A mushroom grower I’ll call Jaime, whose small grow room reeks of earthy, humid mushroom funk and tinkles with magnetic stirrers agitating spores, provides customers with handouts about the strength and effects of different mushrooms. (The world of illegal psilocybin is surprisingly heavy on educational handouts.) Jaime grows specialty strains, like a farmer’s market vendor preserving heirloom vegetables. One variety might spark “fairly benign yawning fits followed by big smiles,” while a more intense strain could produce “powerful visuals even at lower doses.” Jaime also offers customers an infographic about dosing, which describes a range from the tiny micro-dose to amounts that may cause, according to more than one person I spoke to, “ego dissolution.”

The choose-your-own-adventure nature of psilocybin, including the possibility of a capital-A adventure, is one of the reasons that the substance has been stuck in legal and cultural limbo for a long time. Even with its newfound trendiness, and the rise of more carefully branded products, it’s likely that definitive research and broadly accessible mushroom chocolates are a while away. According to Ophelia Chong, who started out as an advocate in the cannabis space and has since become an expert in the world of mushrooms, the push for psychedelic legalization has come most emphatically from mental health and medical advocates, including veterans groups, so the process will probably look more like a new medicine coming onto the market than the consumer-focused rollout of legal, recreational weed. Already in Colorado, psychedelic guides working semi-underground face unclear paths toward becoming licensed. At Oregon’s first licensed psilocybin center, a guided session will cost thousands of dollars, especially for the higher doses that research has most clearly shown to be helpful.

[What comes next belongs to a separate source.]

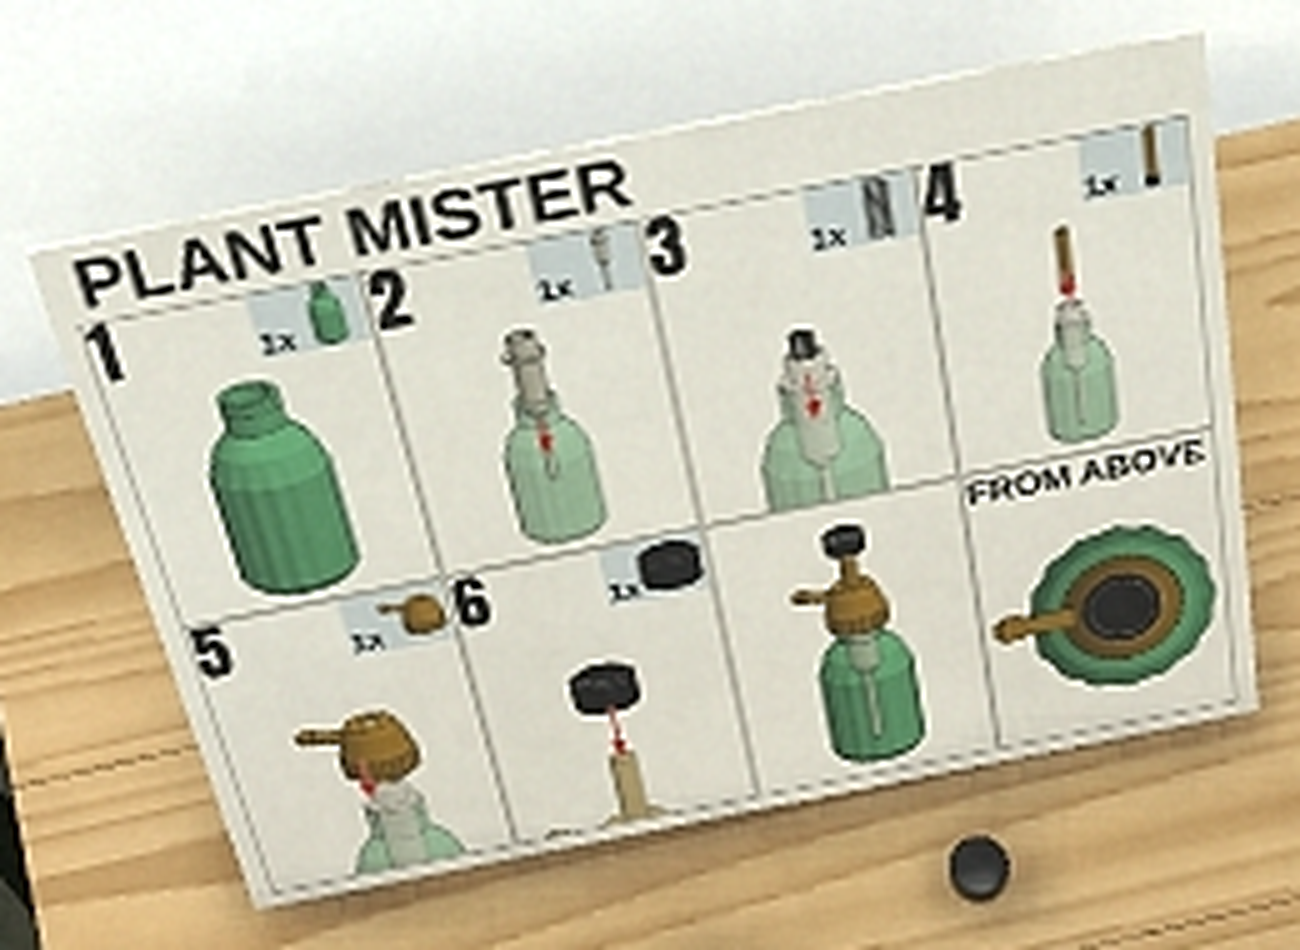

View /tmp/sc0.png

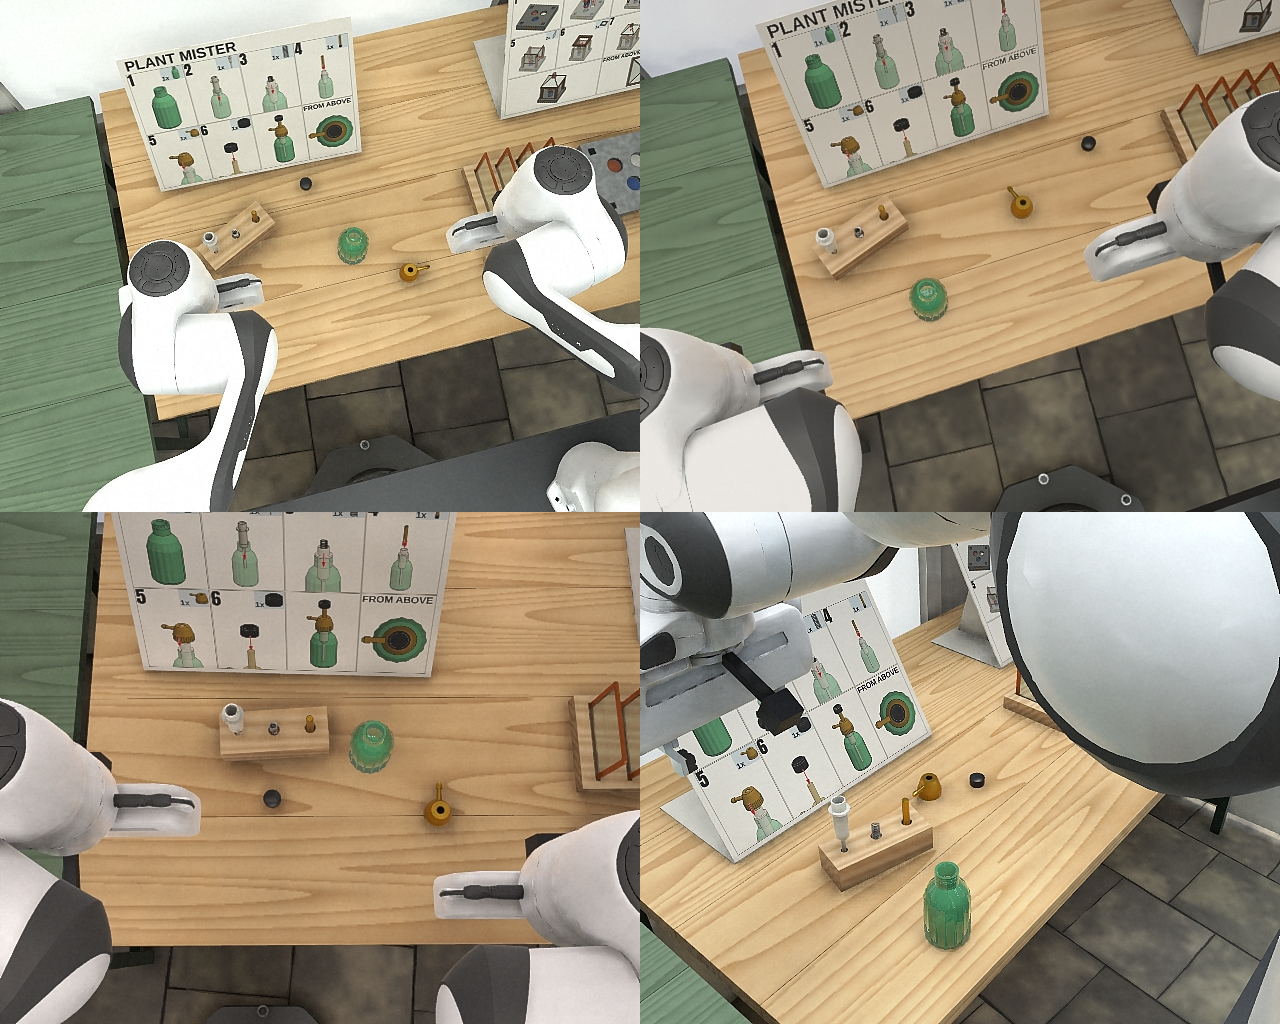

Azul’s David hopes that what he sees as the benefits of psychedelic mushrooms will one day not be available solely to those with thousands of dollars to spend on a licensed session, or even just to those struggling with serious mental health challenges; he envisions a more expansive role for psychedelic therapy, one that could include chocolates for sale like his—made with sustainably sourced cocoa and an eye toward flavor, in addition to any therapeutic effects.

After all, he microdoses simply to enhance his everyday life. “In 10 years, microdosing will be like taking vitamins,” he says.